Question

Find the coordinates of the incenter of the triangle whose vertices are $(7, - 36),(7,20)$ and $( - 8,0)$

Answer 1

Hint: Write down the formula for finding the incenter of the triangle. Find the required variables for the formula which are the distance between two vertices and the coordinates. Substitute the values and evaluate to get the coordinates for the incenter of the triangle.
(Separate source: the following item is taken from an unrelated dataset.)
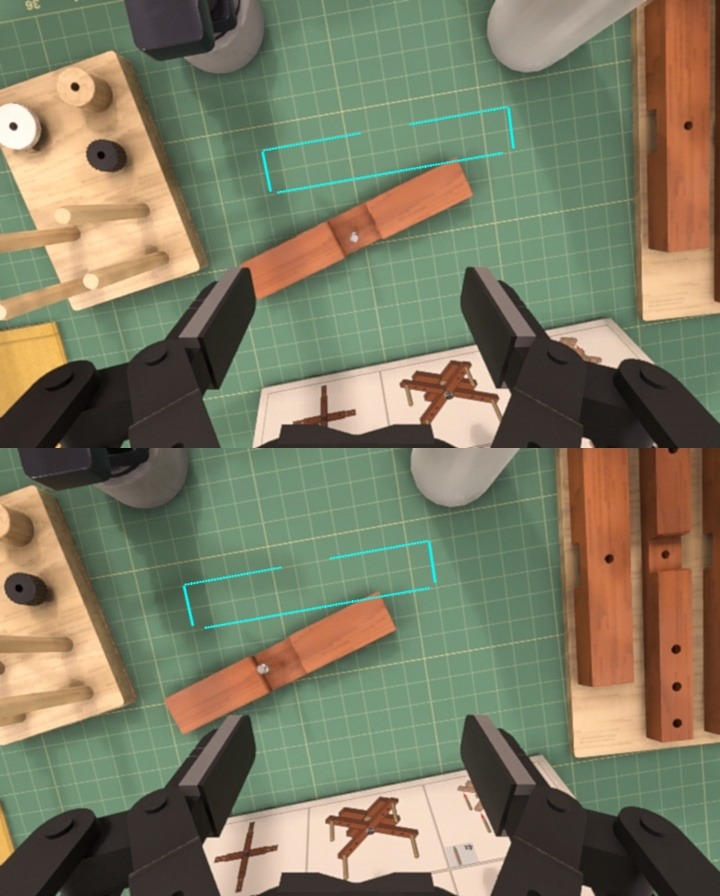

Formula used: The formula for finding the distance between any two coordinates $({x_1},{y_1}),({x_2},{y_2})$ is given by, $d = \sqrt {{{({x_2} - {x_1})}^2} + {{({y_2} - {y_1})}^2}}$
The formula for finding the incenter of a triangle is given that $a,b,c\;$ are the lengths of the sides of the triangle. $(x,y) = \left[ {\left( {\dfrac{{a{x_1} + b{x_2} + c{x_3}}}{{a + b + c}},\dfrac{{a{y_1} + b{y_2} + c{y_3}}}{{a + b + c}}} \right)} \right]$

Complete step-by-step solution:
To find the incenter we need the lengths of the sides and their coordinates.
$A = (7, - 36),B = (7,20),C = ( - 8,0)$
So, let’s first find out the distance between the coordinates AB
Using the distance formula which is,
$d = \sqrt {{{({x_2} - {x_1})}^2} + {{({y_2} - {y_1})}^2}}$
Substitute in the formula.
$\Rightarrow c = \sqrt {{{(7 - 7)}^2} + {{(20 - ( - 36))}^2}}$
$\Rightarrow c = \sqrt {{{(0)}^2} + {{(20 + 36)}^2}}$
Now simplify further to get the distance $c$
$\Rightarrow c = \sqrt {{{(56)}^2}}$
$\Rightarrow c = 56$
Now let’s find the distance between BC
Using the distance formula which is,
$d = \sqrt {{{({x_2} - {x_1})}^2} + {{({y_2} - {y_1})}^2}}$
Substitute in the formula.
$\Rightarrow a = \sqrt {{{( - 8 - 7)}^2} + {{(0 - 20)}^2}}$
$\Rightarrow a = \sqrt {{{( - 15)}^2} + {{(20)}^2}}$
Now simplify further to get the distance $a$
$\Rightarrow a = \sqrt {225 + 400}$
$\Rightarrow a = \sqrt {625} = 25$
Now let’s find the distance between CA
Using the distance formula which is,
$d = \sqrt {{{({x_2} - {x_1})}^2} + {{({y_2} - {y_1})}^2}}$
Substitute in the formula.
$\Rightarrow b = \sqrt {{{(7 - ( - 8))}^2} + {{( - 36 - 0)}^2}}$
$\Rightarrow b = \sqrt {{{(15)}^2} + {{( - 36)}^2}}$
Now simplify further to get the distance $b$
$\Rightarrow b = \sqrt {225 + 1296}$
$\Rightarrow b = \sqrt {1521} = 39$
Now substitute these in the incenter formula which is,
$(x,y) = \left[ {\left( {\dfrac{{a{x_1} + b{x_2} + c{x_3}}}{{a + b + c}},\dfrac{{a{y_1} + b{y_2} + c{y_3}}}{{a + b + c}}} \right)} \right]$
Substituting the values, we get,
$\Rightarrow (x,y) = \left[ {\left( {\dfrac{{25{x_1} + 39{x_2} + 56{x_3}}}{{56 + 25 + 39}},\dfrac{{25{y_1} + 39{y_2} + 56{y_3}}}{{56 + 25 + 39}}} \right)} \right]$
Since we have substituted the lengths of the triangle now, we place the values of the coordinates which are, $({x_1},{y_1}) = (7, - 36),({x_2},{y_2}) = (7,20),({x_3},{y_3}) = ( - 8,0)$
$\Rightarrow (x,y) = \left[ {\left( {\dfrac{{(25 \times 7) + (39 \times 7) + (56 \times - 8)}}{{120}},\dfrac{{(25 \times - 36) + (39 \times 20) + (56 \times 0)}}{{120}}} \right)} \right]$
Perform the multiplication operations in the numerator part.
$\Rightarrow (x,y) = \left[ {\left( {\dfrac{{175 + 273 - 448}}{{120}},\dfrac{{ - 900 + 780}}{{120}}} \right)} \right]$
Perform addition operation in the numerator as well
$\Rightarrow (x,y) = \left[ {\left( {\dfrac{0}{{120}},\dfrac{{ - 120}}{{120}}} \right)} \right]$
$\Rightarrow (x,y) = (0, - 1)$

$\therefore$ The incenter for the triangle whose three vertices are given is $(0, - 1)$.

Note: The incenter of a triangle is said to be a point of intersection of all the angular bisectors. While taking the lengths, always take the length of the side opposite to the other angle i.e., if we take the side BC then we consider the angle A which is opposite to them. This is also the reason why the length of BC is named $a$ .